Но все равно его дни были сочтены. Двадцатигодичную лицензию, несомненно, продлили бы, если бы Гамильтон был жив, ведь Банк сослужил хорошую службу. В 1804 году он помог Джефферсону удвоить территорию страны по цене четыре цента за акр, целиком приобретя у французов Луизиану. Не будь Банка, деньги, вероятно, так и не материализовались бы, и Соединенные Штаты стали бы совсем другой страной. Даже Альберт Галлатин, канцлер казначейства в годы президентства Джефферсона, пришел к мысли о полезности Банка, но Галлатин был иммигрантом из Швейцарии, а швейцарцы, как известно, питают слабость к банкам. Другие сторонники Джефферсона страшились Банка и не могли смириться с его влиянием. Они наблюдали, как деньги аккумулируются в руках одного учреждения, и содрогались при мысли о том, какую власть над правительством могут приобрести его богатые акционеры — власть, которая могла ниспровергнуть волю народа.
Они не переставали указывать на то, что большинство акционеров Банка даже не являлись американцами: более половины из его 25 000 паев приобрели британские инвесторы. Галлатин отвечал, что иностранные акционеры не имели права голоса, и доказывал, что Америке следует привлекать английский капитал, готовый довольствоваться ежегодными дивидендами, нежели гоняться за займами в Европе. Он предупреждал, что, если республиканцы воплотят свое намерение не продлевать лицензию Банка в 1811 году, более 7 млн долларов в звонкой монете будут выведены из страны в оплату паев акционеров. Никто его не послушал, и в 1811 году Конгресс убил Банк. Далее произошло то, что предсказывал Галлатин: нехватка золота и серебра, заставившая все банки в Америке приостановить соответствующие платежи по своим банкнотам. Пять неустойчивых лет страна жила на бумажном денежном стандарте.

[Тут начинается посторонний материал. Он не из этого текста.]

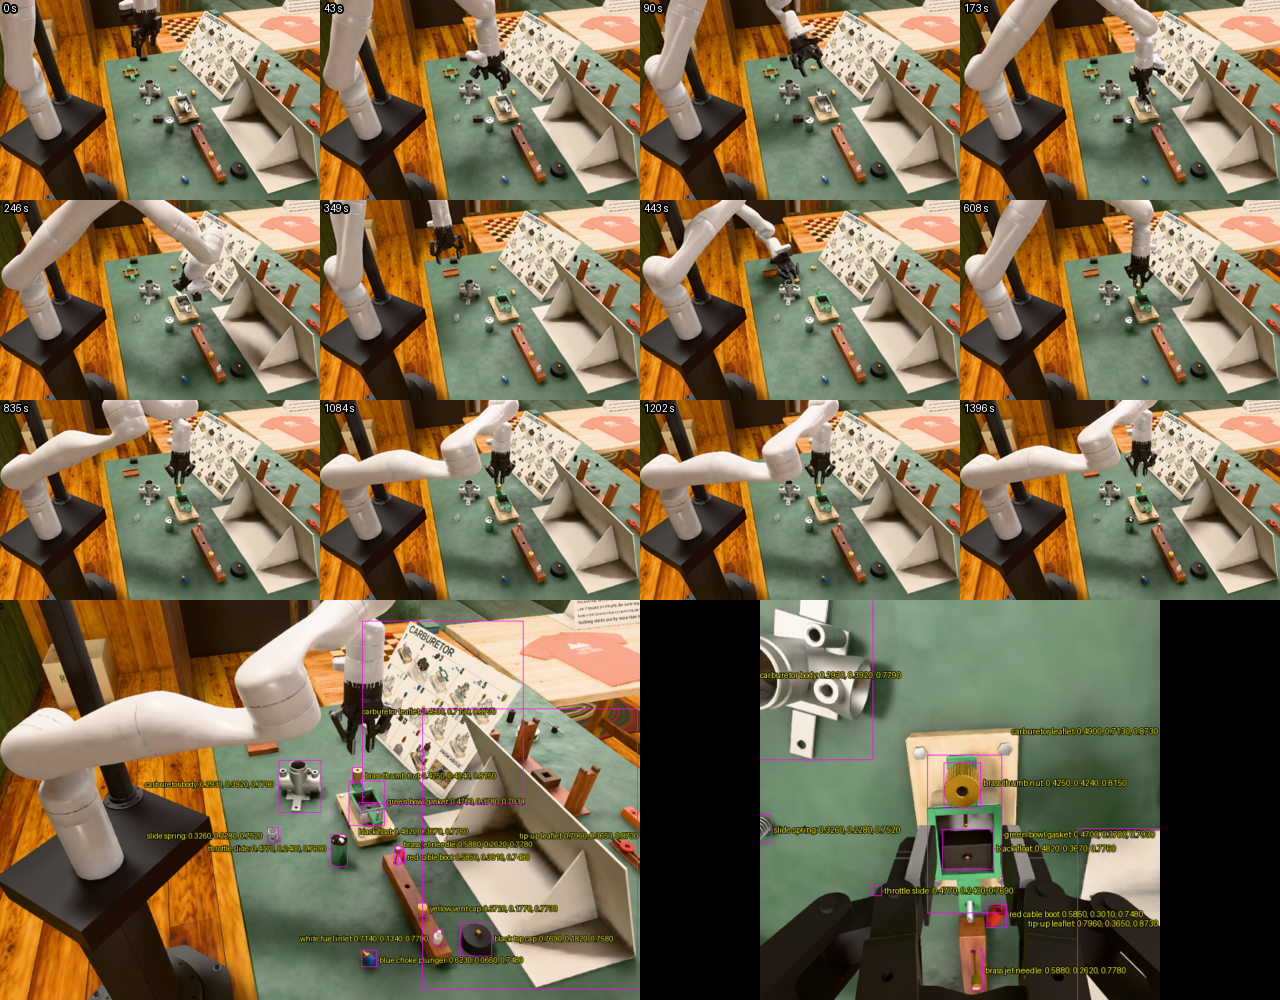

Второй банк Соединенных Штатов был основан в 1816 году, если не прямо на теплившихся руинах предшественника, то с дистанцией лишь в пять лет и на сто ярдов дальше, на углу Честнат-стрит и 4-й улицы, где его новое здание вызывало всеобщее восхищение, как самое прекрасное здание банка в мире. Хотя последствия жизни вообще без банка стали слишком очевидны, учреждение нового естественным образом породило те же подозрения, что погубили первый Банк США. Мэриленд обложил налогом его отделение в Балтиморе, объяснив это тем, что, коль скоро он не получал лицензию штата, его присутствие посягает на суверенные права Мэриленда. Председатель Верховного суда США Джон Маршалл, один из родственников Джефферсона, вынес постановление, запрещавшее вводить такой налог: в своем знаменитом постановлении он заявил, что право облагать налогом означает право на разрушение. Он повторил аргумент Гамильтона о том, что Конгресс полномочен учреждать федеральный банк, поскольку обладает правом «принимать любые законы, которые будут необходимы и уместны в обеспечение его установленных ранее полномочий», включая право облагать налогами, заимствовать денежные средства, регулировать торговлю, объявлять войну и вести боевые действия. Маршалл был решительным федералистом, и Джефферсон его всегда ненавидел. Но баланс сил между федералистами и штатами потихоньку склонялся на сторону первых.